Déchirée, émiettée, foulée aux pieds par certains, elle n’a pas bonne presse depuis que le mouvement « woke » a récusé l’idéal universaliste des Lumières, et l’horizon philosophique dans lequel j’ai moi-même grandi. Dans les années 70-80, et pour combattre l’homophobie, le racisme, pour défendre les minorités opprimées ou la cause des femmes…, il était évident parmi nous qu’il convenait, contre toutes les discriminations, d’affirmer l’universalité des conditions et de ne rien céder sur leur foncière égalité (d’où découlerait la fraternité, et la reconnaissance des différences).

Ce rappel à l’universel n’était certes pas évident à démontrer, puisque nulle part on n’observe la tant désirée « égale dignité » des personnes. On ne peut que revendiquer celle-ci comme un idéal à réaliser, à défaut de la constater. Dans le monde moral comme en géométrie, où les cercles et les droites que nous traçons ne respectent pas empiriquement leurs définitions théoriques, l’universel ne se laisse nulle part observer ; il demeure une exigence de la raison, un horizon idéal vers lequel tendre, et non une donnée factuelle déjà accomplie. Mais c’était un motif de plus pour s’en réclamer ou, dirait un kantien, le postuler. Notre raison connaît des vérités auxquelles, laissées à elles-mêmes, nos perceptions n’accèdent pas.

Arc-boutés sur ce partage fondateur entre d’une part la loi morale en nous (et, ajoutait Kant, le ciel étoilé au-dessus de nos têtes), et d’autre part les accidents et tribulations du monde empirique, des générations de professeurs de philosophie se faisaient forts d’élever les jeunes consciences aux puissances et aux prestiges de l’idéal. La chute des corps ou la trajectoire du boulet de canon calculées par Galilée ne vérifiaient pas dans leur course la pureté de sa prédiction ? Pourtant c’est en s’accrochant aux idéalités mathématiques, malgré les démentis de l’expérience, que l’illustre promoteur de la physique classique ouvrait un boulevard à notre monde scientifique et technique, tendu vers la rigueur et la précision… « Que nul n’entre ici s’il n’est géomètre » : de Platon à Kant, l’exigence d’un monde idéal n’aura cessé de redresser le regard philosophique vers le ciel.

Ou pour le dire d’un mot, grec : dans le logos se rencontraient à la fois le langage, le calcul et la raison. Philosopher c’était logon dounai, rendre raison ou argument pour argument, et c’est ainsi (et seulement ainsi) qu’un horizon de pacification s’ouvrait pour cette humanité que nous avons en partage, l’espèce des animaux parlants et doués dans cette mesure d’un minimum de sens commun. Enseigner la philosophie s’identifiait à ce chemin de lumière (et des philosophes des Lumières) au terme duquel les hommes, aimantés par cet idéal universaliste, ne pourraient que tomber d’accord ― tant pis pour toi Calliclès, dégage Gorgias !

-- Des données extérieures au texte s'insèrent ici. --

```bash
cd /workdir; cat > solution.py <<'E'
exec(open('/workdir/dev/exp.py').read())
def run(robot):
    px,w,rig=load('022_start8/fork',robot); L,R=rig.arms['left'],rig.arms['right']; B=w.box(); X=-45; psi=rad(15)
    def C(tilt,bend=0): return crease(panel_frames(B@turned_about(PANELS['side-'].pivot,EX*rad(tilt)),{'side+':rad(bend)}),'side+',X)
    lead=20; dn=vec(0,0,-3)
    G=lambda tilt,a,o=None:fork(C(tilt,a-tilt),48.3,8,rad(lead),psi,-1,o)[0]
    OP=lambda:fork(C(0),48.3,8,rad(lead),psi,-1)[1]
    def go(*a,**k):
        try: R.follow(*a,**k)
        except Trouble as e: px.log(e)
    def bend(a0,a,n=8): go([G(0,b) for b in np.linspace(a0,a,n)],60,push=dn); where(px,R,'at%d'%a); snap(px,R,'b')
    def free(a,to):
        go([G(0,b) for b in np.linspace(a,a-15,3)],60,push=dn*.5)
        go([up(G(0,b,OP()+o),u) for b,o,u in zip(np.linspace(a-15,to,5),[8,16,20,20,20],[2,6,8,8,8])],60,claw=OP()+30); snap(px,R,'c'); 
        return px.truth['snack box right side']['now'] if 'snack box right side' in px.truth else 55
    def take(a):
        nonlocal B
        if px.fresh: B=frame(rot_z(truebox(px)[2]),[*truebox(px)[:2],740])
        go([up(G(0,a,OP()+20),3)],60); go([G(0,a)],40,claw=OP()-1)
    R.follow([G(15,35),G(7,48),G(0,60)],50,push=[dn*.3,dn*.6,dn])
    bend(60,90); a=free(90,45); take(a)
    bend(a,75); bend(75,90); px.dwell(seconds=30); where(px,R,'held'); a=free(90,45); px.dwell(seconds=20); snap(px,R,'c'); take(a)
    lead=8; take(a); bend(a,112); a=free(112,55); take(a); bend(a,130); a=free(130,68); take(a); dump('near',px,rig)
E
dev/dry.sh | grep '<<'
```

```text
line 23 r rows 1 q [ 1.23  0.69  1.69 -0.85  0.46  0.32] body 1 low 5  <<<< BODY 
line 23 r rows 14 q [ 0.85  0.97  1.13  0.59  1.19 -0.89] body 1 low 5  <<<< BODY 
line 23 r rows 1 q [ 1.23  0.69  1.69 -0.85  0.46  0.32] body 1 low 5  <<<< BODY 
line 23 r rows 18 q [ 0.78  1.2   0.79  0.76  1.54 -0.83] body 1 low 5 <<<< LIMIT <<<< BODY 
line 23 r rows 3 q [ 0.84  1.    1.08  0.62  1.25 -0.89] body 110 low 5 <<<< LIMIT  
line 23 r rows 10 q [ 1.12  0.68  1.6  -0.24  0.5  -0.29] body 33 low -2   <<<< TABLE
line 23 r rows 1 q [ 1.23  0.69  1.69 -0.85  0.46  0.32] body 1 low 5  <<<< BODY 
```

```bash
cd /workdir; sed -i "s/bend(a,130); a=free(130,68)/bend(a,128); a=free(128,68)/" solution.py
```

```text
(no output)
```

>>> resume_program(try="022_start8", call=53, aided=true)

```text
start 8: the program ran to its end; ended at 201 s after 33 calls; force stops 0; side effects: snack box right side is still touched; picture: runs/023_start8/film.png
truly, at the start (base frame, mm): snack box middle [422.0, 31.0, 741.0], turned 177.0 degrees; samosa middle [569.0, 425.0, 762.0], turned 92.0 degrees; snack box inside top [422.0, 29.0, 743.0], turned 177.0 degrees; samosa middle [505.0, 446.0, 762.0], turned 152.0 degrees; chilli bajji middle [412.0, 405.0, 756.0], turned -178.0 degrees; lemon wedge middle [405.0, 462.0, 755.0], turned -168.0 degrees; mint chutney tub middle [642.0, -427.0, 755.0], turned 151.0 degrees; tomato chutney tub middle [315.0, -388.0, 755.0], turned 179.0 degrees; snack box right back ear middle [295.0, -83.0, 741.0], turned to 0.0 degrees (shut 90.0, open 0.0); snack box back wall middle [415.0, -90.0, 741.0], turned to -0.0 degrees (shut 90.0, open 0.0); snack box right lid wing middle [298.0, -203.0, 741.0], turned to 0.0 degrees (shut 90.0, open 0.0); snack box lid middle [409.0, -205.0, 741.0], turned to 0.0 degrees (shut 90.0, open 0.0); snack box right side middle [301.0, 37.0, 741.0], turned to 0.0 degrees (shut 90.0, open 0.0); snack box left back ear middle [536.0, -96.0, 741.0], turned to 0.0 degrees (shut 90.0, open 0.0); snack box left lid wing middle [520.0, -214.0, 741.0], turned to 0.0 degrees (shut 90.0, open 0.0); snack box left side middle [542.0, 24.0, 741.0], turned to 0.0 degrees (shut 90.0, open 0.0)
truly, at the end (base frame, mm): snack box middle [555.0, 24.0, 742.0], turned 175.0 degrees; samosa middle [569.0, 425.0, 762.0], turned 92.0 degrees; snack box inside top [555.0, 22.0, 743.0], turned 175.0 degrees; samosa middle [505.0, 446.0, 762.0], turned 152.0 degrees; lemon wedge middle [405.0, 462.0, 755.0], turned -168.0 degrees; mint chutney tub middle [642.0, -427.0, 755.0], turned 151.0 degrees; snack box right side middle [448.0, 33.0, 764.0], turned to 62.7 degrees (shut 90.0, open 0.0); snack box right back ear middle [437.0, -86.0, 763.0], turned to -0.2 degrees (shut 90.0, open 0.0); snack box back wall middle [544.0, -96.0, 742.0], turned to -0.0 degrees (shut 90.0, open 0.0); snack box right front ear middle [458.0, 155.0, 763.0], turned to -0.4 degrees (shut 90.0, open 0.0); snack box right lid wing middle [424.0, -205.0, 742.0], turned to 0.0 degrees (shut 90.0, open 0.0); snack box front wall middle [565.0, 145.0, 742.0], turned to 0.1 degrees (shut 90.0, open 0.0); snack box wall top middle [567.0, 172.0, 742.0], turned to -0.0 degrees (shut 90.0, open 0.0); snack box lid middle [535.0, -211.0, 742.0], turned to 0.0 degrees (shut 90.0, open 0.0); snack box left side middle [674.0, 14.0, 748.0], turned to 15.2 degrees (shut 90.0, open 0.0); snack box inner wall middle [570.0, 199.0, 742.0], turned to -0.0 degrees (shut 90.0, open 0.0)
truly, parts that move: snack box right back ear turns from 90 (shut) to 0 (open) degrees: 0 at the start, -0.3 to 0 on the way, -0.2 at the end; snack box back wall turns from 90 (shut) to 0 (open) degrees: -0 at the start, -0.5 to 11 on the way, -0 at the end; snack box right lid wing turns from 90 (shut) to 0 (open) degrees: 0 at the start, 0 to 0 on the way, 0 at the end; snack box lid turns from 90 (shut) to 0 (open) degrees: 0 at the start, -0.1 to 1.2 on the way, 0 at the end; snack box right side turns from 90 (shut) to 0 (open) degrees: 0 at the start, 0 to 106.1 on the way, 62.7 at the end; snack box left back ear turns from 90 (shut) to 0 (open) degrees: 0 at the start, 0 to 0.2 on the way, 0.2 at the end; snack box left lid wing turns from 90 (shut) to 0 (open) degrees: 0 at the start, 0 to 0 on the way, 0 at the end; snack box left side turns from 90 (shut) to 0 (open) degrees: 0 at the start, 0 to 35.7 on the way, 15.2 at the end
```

La montée de l’individualisme, et son moteur le néo-libéralisme qui ne cesse de ronger ou d’attaquer les institutions garantes d’une certaine égalité entre les hommes (au premier rang desquelles notre école laïque et républicaine), les revendications parallèles des cultures qui, dans l’universalisme jadis postulé, ne voient que le rouleau compresseur du colonialisme et de l’ethnocentrisme, et revendiquent fièrement leurs irréductibles différences…, tout ce soulèvement, qui a brandi avec Derrida mais aussi Deleuze, Foucault ou Judith Butler le mot d’ordre de la déconstruction, ont morcelé de mille façons notre paysage.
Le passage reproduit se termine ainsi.